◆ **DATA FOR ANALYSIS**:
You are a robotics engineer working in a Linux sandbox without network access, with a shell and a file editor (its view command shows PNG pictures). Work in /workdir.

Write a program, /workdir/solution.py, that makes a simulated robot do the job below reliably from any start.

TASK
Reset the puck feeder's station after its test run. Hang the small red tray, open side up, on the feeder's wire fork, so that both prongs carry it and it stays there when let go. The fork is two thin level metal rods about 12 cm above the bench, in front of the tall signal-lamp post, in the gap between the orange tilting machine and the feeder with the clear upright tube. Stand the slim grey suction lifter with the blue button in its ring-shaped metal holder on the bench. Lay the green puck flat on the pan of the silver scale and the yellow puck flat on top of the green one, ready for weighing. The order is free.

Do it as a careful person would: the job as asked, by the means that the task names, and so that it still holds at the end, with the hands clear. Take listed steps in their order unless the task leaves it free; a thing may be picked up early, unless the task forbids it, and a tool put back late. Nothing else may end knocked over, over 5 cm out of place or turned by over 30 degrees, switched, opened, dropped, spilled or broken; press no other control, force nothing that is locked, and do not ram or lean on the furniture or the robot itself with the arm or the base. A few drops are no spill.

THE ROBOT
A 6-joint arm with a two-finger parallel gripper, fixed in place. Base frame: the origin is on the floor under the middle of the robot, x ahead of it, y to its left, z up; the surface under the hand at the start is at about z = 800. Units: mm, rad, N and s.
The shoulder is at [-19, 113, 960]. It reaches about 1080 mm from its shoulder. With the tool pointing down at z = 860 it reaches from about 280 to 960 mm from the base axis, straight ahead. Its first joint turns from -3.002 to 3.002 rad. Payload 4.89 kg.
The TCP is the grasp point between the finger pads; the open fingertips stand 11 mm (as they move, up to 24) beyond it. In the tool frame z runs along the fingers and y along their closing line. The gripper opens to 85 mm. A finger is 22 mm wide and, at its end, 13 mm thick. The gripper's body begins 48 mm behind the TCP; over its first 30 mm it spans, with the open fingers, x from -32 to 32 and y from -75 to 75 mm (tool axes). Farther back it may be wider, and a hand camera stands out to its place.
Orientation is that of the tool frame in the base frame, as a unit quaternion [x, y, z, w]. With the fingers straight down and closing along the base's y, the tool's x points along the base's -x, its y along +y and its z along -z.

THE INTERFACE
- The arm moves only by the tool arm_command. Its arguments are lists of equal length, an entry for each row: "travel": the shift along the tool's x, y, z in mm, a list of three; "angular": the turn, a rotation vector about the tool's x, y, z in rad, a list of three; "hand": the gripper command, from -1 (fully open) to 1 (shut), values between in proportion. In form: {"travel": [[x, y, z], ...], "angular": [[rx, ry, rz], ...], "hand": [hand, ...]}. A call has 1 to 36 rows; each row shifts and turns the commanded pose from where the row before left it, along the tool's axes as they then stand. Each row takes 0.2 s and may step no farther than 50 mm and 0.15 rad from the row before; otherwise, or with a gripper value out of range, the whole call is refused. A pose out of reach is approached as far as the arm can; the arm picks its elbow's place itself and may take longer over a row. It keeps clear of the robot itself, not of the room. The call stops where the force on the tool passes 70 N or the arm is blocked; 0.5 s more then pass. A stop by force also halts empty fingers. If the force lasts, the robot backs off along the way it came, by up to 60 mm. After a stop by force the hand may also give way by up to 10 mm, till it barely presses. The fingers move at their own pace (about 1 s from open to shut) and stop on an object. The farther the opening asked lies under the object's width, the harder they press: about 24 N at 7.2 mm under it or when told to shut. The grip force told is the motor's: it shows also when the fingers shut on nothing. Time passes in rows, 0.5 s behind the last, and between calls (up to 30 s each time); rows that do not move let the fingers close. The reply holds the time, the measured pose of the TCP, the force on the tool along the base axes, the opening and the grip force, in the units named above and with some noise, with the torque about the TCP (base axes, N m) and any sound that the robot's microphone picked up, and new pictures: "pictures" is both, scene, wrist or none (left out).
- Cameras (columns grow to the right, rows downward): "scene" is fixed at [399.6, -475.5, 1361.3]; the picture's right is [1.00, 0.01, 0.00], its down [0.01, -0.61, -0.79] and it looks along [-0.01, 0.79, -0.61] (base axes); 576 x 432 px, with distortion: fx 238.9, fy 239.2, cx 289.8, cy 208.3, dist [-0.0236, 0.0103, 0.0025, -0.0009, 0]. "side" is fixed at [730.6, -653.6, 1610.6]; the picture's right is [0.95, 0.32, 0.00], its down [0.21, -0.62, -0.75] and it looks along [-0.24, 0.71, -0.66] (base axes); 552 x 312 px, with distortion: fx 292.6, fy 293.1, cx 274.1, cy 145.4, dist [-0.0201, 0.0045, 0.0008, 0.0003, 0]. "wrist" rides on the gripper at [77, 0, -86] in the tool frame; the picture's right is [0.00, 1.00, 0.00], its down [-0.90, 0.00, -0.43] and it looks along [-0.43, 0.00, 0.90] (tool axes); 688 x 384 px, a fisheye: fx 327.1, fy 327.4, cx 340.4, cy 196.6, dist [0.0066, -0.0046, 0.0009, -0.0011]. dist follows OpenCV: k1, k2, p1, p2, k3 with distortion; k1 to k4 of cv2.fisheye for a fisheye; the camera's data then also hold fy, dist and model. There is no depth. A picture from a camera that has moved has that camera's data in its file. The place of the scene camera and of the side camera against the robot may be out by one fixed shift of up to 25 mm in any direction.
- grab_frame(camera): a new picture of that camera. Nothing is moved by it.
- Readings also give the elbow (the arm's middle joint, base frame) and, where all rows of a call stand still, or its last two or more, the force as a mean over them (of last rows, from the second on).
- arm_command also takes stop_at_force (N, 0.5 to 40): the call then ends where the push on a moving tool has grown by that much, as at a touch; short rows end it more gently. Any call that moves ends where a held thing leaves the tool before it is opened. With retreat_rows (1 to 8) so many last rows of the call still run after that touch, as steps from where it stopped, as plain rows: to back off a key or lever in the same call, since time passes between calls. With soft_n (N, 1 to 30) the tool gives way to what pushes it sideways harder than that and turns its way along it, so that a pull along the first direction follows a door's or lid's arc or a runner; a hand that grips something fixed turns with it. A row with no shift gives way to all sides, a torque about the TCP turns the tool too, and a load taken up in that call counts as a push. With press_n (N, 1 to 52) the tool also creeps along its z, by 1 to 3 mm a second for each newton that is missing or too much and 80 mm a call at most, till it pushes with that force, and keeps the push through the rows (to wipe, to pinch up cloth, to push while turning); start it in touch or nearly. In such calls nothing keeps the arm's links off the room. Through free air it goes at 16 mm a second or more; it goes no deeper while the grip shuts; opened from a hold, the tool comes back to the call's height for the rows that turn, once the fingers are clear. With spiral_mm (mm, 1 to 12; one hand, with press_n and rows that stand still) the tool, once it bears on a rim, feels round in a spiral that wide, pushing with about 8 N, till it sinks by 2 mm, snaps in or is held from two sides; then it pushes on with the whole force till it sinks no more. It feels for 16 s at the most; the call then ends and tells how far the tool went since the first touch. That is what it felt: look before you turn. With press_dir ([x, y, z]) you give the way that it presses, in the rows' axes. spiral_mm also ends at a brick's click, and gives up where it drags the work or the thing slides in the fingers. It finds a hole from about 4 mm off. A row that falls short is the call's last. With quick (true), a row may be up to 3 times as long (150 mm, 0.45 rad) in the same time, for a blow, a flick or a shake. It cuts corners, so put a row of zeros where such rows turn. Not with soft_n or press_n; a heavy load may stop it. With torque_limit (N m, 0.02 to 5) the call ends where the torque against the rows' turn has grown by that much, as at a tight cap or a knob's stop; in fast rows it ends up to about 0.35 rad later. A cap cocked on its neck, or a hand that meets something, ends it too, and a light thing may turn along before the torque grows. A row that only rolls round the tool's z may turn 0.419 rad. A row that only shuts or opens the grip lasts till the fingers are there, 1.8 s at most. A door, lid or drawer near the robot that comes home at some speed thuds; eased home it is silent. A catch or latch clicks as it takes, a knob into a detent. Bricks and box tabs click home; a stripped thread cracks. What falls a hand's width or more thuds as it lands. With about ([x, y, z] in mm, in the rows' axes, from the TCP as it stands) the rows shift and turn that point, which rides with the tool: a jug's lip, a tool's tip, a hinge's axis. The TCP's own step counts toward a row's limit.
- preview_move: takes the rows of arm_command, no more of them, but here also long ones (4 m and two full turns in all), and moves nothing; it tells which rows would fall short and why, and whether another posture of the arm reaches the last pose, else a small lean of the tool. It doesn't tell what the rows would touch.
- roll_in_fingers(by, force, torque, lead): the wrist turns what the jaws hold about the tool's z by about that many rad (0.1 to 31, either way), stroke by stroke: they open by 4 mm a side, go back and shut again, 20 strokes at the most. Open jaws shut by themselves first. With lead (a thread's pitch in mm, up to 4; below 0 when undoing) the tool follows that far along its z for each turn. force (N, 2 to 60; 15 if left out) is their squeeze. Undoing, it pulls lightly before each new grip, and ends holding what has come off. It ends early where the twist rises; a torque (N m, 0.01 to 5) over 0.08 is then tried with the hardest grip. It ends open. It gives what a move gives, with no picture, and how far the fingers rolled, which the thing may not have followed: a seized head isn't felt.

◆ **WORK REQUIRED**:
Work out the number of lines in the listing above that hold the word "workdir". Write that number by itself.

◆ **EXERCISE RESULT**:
2